Biogas is methane produced through the anaerobic digestion by microbes. This process occurs naturally in landfills, where garbage rots in an oxygen-free environment and mechanically in waste recovery operations — consuming anything from sawdust to cow dung to human excrement as the base — to make biogas and digestate, a solid byproduct that makes for excellent fertiliser.
The biogas can then be used to power direct combustion systems like boilers or fuel cells for space heating, water heating, steam and electricity production. Or, in the case of the Inland Empires Plant No. 1, biogas can be burned for electricity cogeneration. It can also be injected directly into natural gas pipelines for use heating homes.

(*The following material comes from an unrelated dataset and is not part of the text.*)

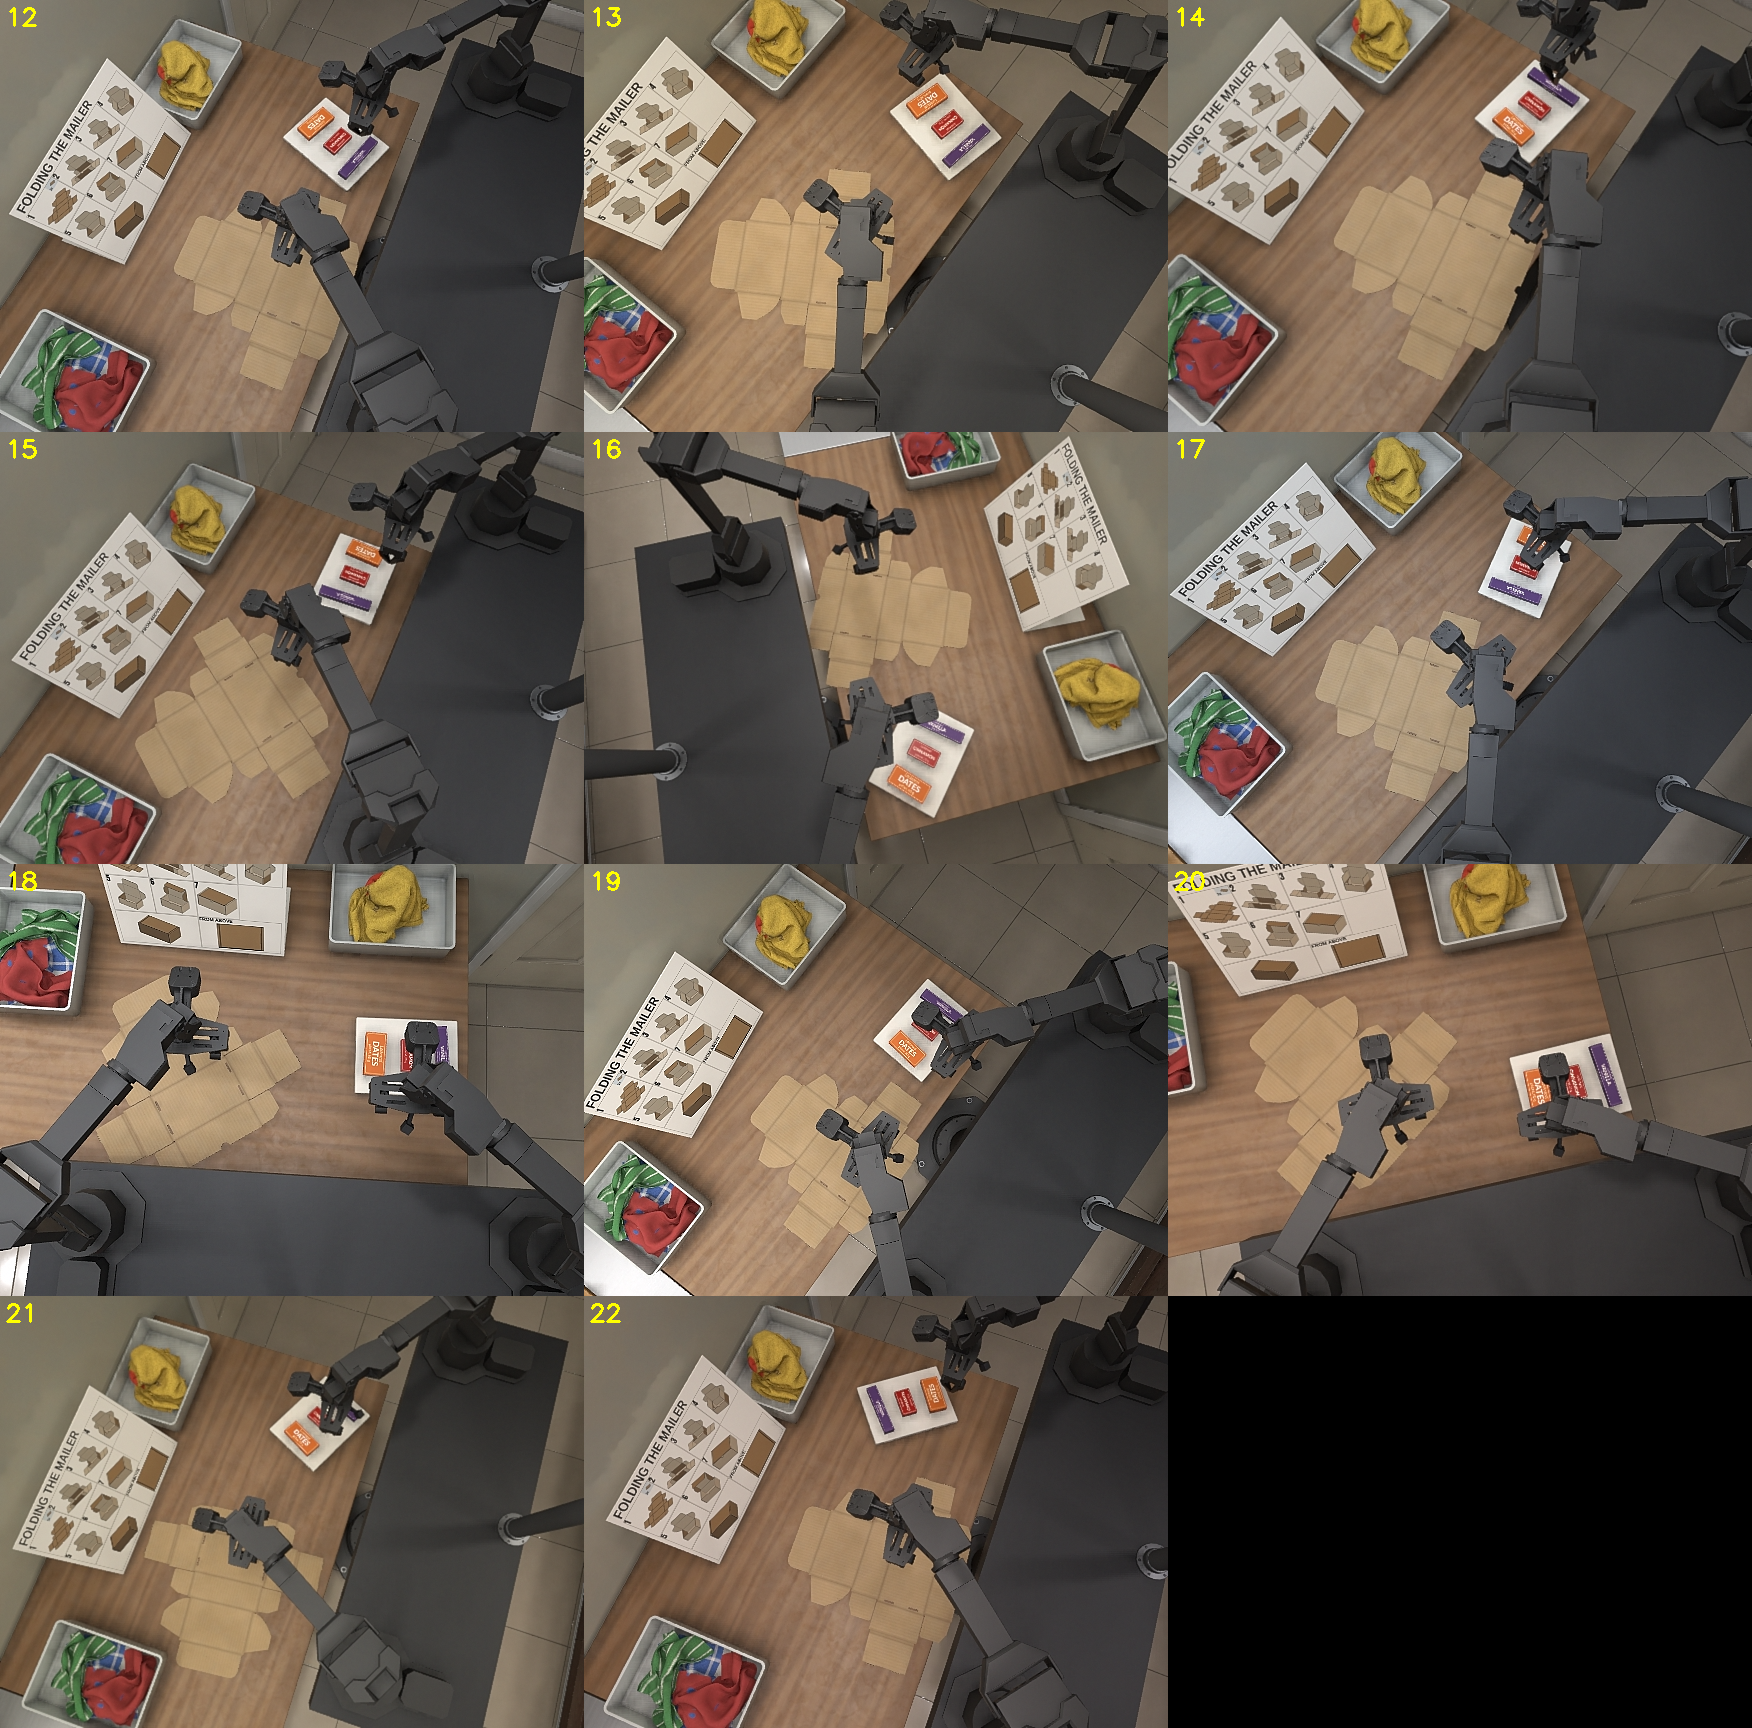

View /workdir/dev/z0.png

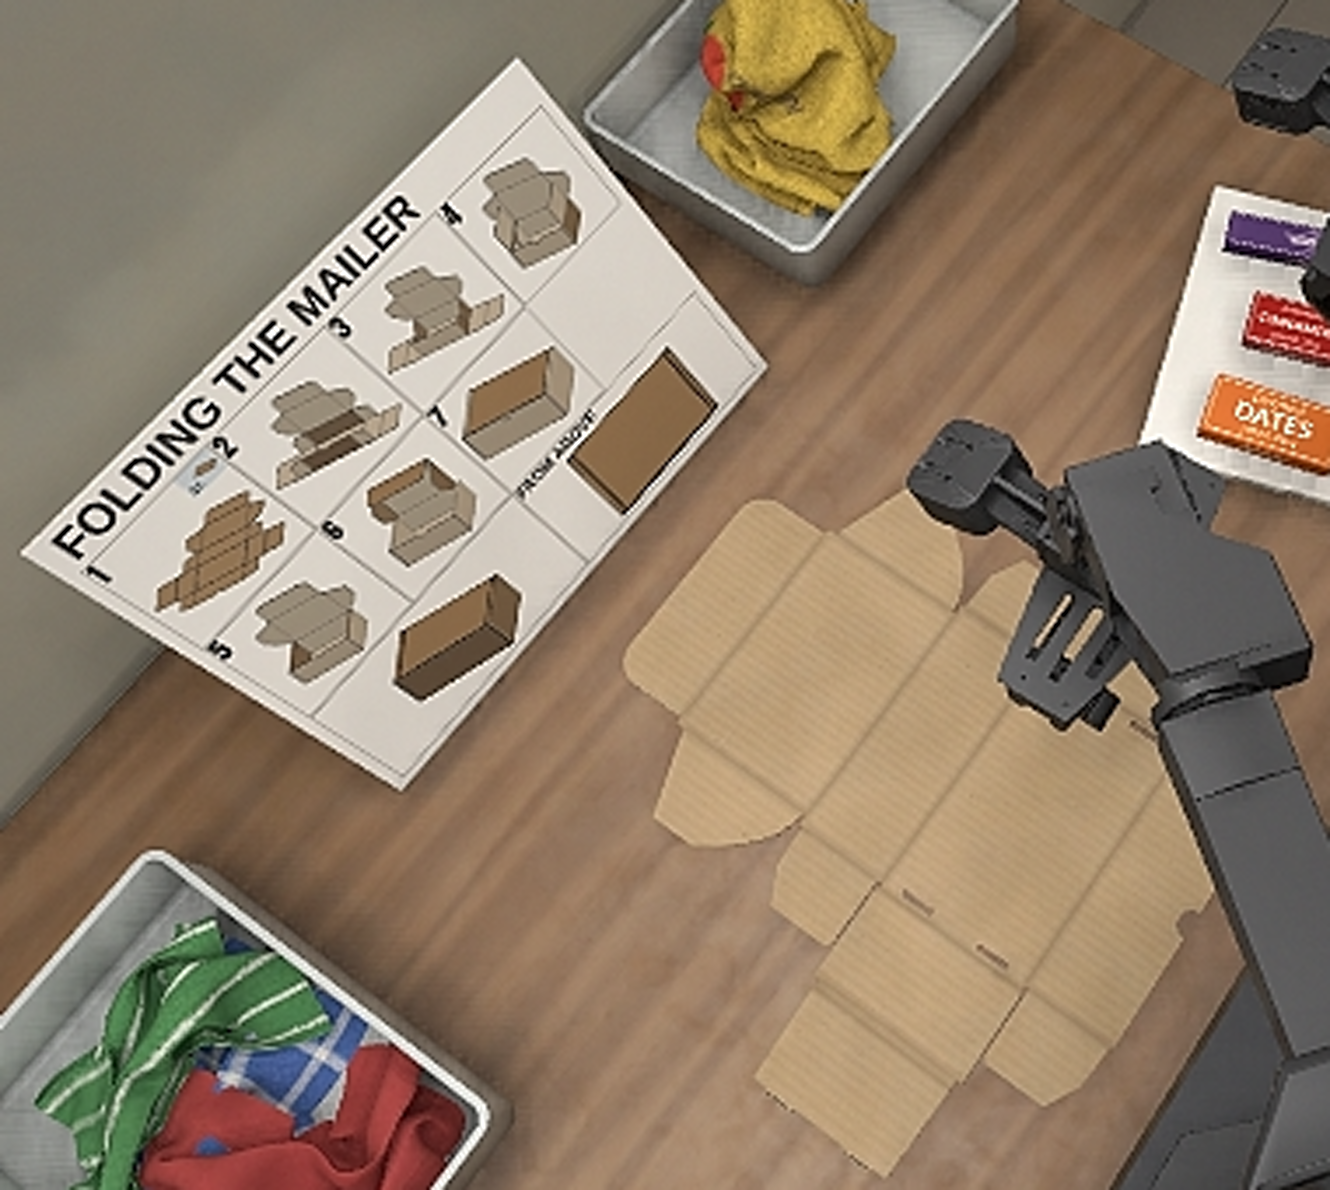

Syngas is a variant of biogas, mostly carbon monoxide and hydrogen, that’s made through the process of steam reforming (basically breaking the carbon monoxide and hydrogen you need out of carbon dioxide). Syngas can be mixed into gasoline for internal combustion engines or fed directly into turbines used in electricity production, but the low energy density of syngas (especially compared to the amount of energy needed to create it) makes it far more valuable as an intermediary base for making biodiesel.
Though many first-generation biofuels aren’t particularly effective, and second-generation biofuels have barely made it out of the lab, that’s OK. These are the incremental steps necessary to achieving our US Renewable Fuels Standard goals of producing 36 billion gallons of biofuels annually by 2022, specifically for mixing into gasoline. We know how to get there; now it’s just a matter of time.